Le droit à l’eau vise à rendre le prix de l’eau abordable pour tous les Congolais, faciliter le paiement de l’eau et de l’assainissement, éviter les coupures d’eau pour cause d’impayé et veiller à ce que tout Congolais ait effectivement accès à l’eau potable.

-Des tarifs réduits pour l’eau des Congolais démunis. -Éviter les coupures d’eau aux Congolais démunis. -Mieux prendre en charge les dettes d’eau des ménages démunis (FSE)-Autoriser les usagers démunis à répartir (étalement) le paiement de l’eau sans frais supplémentaires et sans pénalités diverses. -Réduire le prix de l’eau potable indispensable à la vie. En contrepartie, augmenter le prix des consommations d’eau importantes. -Ne pas couper l’approvisionnement en eau des usagers vulnérables de bonne foi.-Détailler les cas où une coupure d’eau en cas d’impayés d’eau peut être ordonnée sur décision d’un tribunal. Préciser, le cas échéant si le maire peut suspendre une mesure de coupure proposée du fait de la situation de précarité de l’usager. La liste des cas d’interdiction de coupure d’eau(nourrissons, personnes dépendantes, vendredis et veilles de fêtes, etc.) mériteraient d’être rendue obligatoire. Lorsque le maire est alerté d’une éventuelle coupure d’eau, il doit se renseigner pour savoir si l’usager est en situation de précarité et faire éventuellement la demande de suspension de la coupure proposée. Dans chaque mairie, créer des cellules de communication et d’information de gestion des dossiers d’impayés.-Maintenir un approvisionnement minimal en eau. Prévoir qu’en cas de coupure éventuelle d’eau, la SNDE s’assure au préalable de la disponibilité d’un approvisionnement minimal en eau. -Autoriser le rebranchement au réseau dès qu’une part substantielle de la créance est réglée. Prévoir le rebranchement sans délai sur demande de l’usager à condition que les preuves de la situation de précarité aient été fournies, qu’un échéancier de remboursement ait été signé et qu’une partie de la dette ait été payée par l’usager.-Donner accès à l’eau potable dans les zones rurales. Déterminer dans chaque municipalité et collectivité conformément à la loi les zones à desservir en eau potable et adopter, le cas échéant, un plan de travaux d’extension du réseau de distribution. Veiller à ce que chaque habitant non desservi puisse pendant toute l’année se servir en eau potable à une borne-fontaine ou source communale ou rurale d’eau potable en un lieu aisément accessible -Équiper les marchés, les jardins publics et les gares, ports et aéroports de fontaines publiques et des sanitaires. Une redevance communale pourrait être perçue pour l’utilisation des sanitaires et la fourniture de l’eau dans les marchés, gares, ports et aéroports.

-Donner accès à l’eau et aux toilettes modernes aux Congolais marginaux.

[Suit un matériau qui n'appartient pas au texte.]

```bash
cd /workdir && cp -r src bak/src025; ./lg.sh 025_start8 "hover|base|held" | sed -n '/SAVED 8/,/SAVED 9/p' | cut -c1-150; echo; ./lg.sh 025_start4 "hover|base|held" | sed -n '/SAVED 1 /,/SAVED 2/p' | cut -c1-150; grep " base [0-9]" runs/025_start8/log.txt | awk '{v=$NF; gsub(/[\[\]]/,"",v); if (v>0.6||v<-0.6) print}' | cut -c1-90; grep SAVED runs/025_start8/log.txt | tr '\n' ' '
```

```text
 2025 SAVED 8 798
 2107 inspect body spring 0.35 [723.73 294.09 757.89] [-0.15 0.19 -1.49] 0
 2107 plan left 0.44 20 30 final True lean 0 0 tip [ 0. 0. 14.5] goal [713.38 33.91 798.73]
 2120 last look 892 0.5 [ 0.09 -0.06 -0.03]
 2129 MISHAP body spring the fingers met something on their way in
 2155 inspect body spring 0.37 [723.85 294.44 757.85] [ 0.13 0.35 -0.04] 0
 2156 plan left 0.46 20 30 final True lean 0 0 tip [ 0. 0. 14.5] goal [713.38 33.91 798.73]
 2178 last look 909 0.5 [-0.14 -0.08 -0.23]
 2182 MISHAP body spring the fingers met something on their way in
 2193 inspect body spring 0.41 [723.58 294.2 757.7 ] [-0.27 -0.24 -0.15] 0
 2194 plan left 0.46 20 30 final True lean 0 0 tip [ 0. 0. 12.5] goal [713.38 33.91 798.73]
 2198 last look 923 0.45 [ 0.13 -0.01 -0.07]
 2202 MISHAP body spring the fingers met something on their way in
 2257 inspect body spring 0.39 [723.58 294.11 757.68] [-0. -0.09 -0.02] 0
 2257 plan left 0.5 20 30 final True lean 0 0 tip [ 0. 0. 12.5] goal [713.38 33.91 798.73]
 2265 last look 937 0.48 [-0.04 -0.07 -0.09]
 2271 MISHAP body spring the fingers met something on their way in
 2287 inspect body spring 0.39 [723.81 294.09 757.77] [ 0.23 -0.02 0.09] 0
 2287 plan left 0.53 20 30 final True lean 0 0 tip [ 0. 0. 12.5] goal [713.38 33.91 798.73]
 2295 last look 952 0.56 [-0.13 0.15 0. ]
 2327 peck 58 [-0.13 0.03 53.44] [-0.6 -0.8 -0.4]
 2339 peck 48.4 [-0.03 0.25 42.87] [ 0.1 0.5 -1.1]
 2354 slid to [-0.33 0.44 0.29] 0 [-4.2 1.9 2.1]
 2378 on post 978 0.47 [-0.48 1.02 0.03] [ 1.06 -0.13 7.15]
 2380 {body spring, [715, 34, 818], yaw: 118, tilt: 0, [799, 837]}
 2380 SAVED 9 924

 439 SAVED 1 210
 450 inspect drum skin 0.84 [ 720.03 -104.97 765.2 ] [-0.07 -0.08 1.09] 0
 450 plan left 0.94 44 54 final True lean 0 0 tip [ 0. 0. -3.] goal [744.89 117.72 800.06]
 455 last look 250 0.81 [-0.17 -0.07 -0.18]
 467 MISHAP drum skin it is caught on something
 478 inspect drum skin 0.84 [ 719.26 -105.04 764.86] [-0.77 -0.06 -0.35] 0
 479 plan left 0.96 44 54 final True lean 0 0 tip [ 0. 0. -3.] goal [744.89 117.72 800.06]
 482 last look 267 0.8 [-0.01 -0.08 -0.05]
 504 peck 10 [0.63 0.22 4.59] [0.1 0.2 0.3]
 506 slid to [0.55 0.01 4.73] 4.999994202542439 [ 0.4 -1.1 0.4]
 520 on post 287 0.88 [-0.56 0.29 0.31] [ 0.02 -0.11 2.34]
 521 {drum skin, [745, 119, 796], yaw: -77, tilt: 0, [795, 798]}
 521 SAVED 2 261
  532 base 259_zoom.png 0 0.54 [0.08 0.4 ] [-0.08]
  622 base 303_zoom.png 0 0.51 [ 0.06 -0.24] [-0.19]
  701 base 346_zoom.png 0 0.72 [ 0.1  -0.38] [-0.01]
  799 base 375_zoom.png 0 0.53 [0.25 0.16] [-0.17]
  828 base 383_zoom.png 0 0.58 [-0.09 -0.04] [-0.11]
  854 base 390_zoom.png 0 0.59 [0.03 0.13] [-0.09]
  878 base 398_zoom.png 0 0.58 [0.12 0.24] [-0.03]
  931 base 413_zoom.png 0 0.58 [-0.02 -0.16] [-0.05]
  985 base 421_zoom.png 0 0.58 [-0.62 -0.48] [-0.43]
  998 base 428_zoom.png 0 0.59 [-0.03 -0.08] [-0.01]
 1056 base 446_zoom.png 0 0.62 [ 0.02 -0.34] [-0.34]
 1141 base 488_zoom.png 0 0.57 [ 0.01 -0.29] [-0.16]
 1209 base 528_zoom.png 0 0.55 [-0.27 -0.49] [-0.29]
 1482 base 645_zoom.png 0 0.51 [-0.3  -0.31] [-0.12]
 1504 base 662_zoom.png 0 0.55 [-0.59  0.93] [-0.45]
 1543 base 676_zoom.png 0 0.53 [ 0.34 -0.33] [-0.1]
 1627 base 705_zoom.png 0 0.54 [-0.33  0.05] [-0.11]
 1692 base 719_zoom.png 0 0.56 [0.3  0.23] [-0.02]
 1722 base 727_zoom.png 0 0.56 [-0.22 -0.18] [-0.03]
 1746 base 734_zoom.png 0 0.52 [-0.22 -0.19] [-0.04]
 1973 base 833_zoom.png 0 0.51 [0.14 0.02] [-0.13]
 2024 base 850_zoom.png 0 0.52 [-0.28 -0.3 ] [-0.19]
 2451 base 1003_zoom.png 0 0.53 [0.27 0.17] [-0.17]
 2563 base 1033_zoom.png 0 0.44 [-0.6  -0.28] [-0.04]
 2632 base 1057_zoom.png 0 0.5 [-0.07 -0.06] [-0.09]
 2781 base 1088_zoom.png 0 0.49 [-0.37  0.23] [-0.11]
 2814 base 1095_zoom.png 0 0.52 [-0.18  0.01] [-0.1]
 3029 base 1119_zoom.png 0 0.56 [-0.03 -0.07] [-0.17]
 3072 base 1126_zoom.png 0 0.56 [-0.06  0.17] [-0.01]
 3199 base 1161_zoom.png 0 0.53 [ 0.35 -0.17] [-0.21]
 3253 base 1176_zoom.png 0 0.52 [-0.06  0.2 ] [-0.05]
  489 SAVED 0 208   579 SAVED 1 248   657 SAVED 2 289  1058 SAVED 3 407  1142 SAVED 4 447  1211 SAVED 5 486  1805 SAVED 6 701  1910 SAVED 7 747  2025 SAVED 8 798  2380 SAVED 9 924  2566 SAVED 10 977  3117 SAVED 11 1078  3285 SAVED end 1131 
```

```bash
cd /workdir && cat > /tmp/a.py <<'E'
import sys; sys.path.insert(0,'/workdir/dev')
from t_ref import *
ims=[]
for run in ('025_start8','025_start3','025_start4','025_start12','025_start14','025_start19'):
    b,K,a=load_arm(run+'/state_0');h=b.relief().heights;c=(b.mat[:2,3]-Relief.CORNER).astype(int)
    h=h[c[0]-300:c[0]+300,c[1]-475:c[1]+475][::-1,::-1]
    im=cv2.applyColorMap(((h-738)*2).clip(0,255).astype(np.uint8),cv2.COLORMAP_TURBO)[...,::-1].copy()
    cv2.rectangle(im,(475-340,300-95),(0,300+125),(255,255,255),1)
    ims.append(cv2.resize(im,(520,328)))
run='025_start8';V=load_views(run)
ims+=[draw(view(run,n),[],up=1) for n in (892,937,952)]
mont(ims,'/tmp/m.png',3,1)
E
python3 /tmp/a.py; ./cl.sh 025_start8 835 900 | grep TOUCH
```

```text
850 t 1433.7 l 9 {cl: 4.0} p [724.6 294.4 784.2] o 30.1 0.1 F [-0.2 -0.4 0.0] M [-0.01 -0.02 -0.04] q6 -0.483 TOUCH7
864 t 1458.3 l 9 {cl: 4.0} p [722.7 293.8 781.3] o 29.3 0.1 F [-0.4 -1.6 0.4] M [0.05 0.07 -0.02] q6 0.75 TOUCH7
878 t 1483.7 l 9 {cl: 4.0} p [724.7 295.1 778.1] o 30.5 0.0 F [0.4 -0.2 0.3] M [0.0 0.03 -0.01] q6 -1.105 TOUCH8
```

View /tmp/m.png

Mettre à disposition des populations marginales des dispositifs pour répondre à leurs besoins essentiels dans le secteur de l’eau et de l’assainissement : bornes-fontaines, toilettes gratuites, accès à des salles d’eau, etc.

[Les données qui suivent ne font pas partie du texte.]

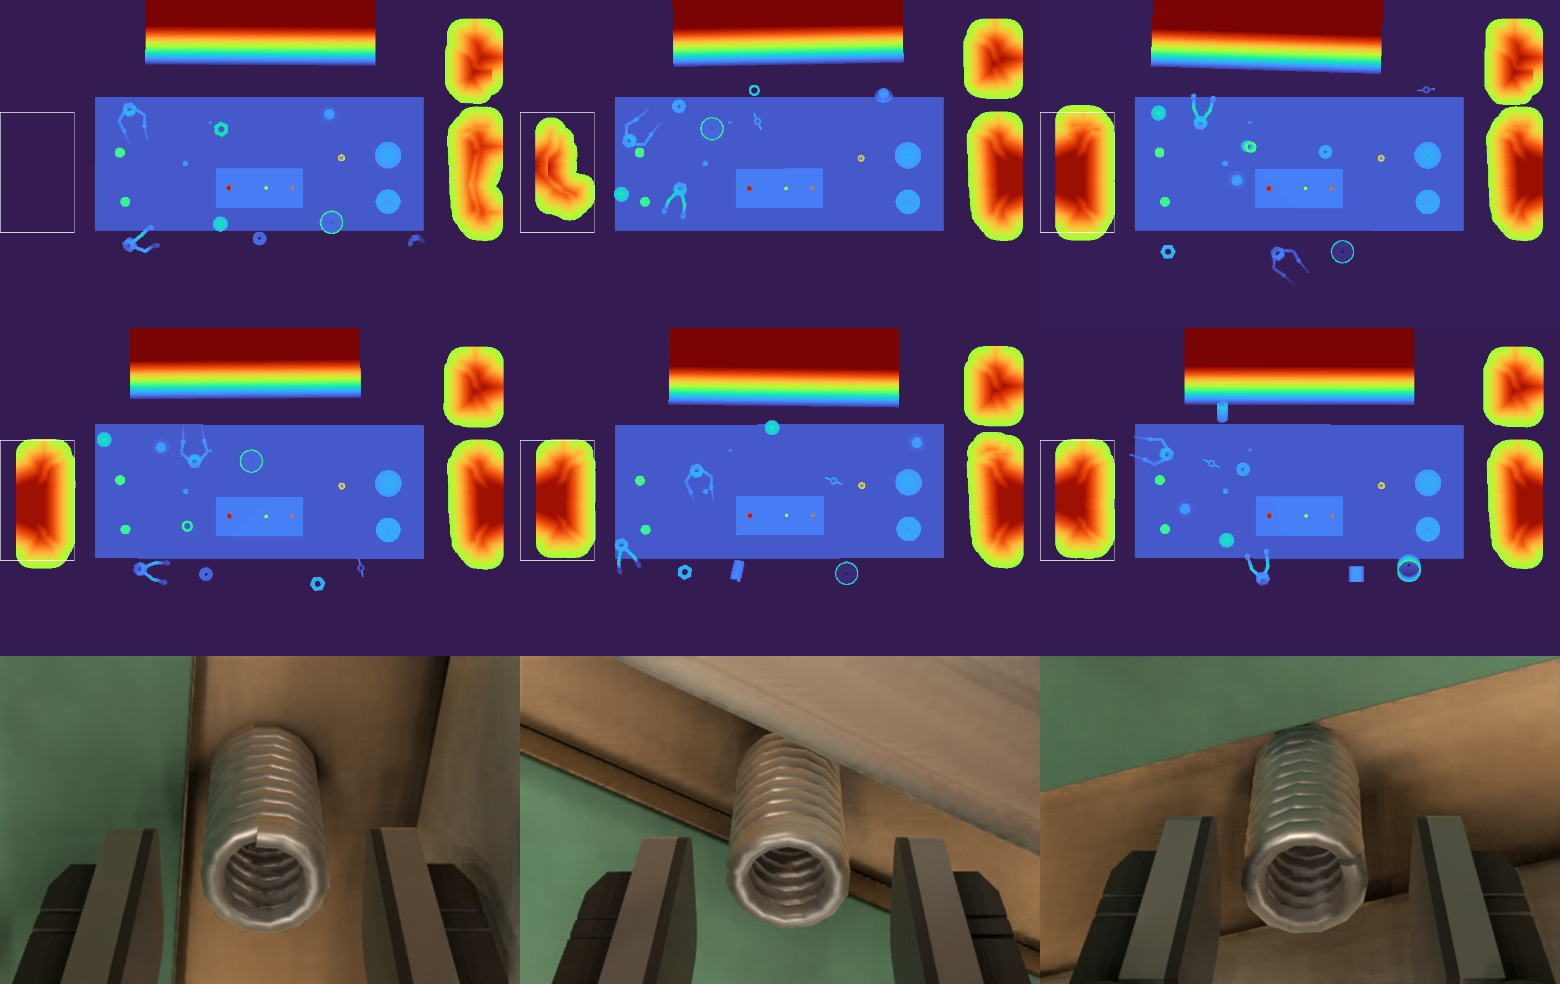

L’eau insalubre et le manque d’assainissement sont les principales causes de décès, de propagation des maladies hydriques (typhoïde, amibiases, paludisme, vers intestinaux, etc.) et constituent de ce fait un handicap majeur au développement économique et social du Congo. L’accès et le droit à l’eau potable pour tous les Congolais permettront d’atteindre les objectifs du millénaire. L’admission du Congo au PPTE pourra être l’occasion d’éradiquer la pauvreté devenue endémique, de faire la preuve de bonne gouvernance, l’amélioration des services de base. Je souhaite vivement que la décentralisation puisse conduire à l’autonomie financière des régions afin qu’elles contribuent à asseoir de véritables économies régionales, fondement d’un développement durable.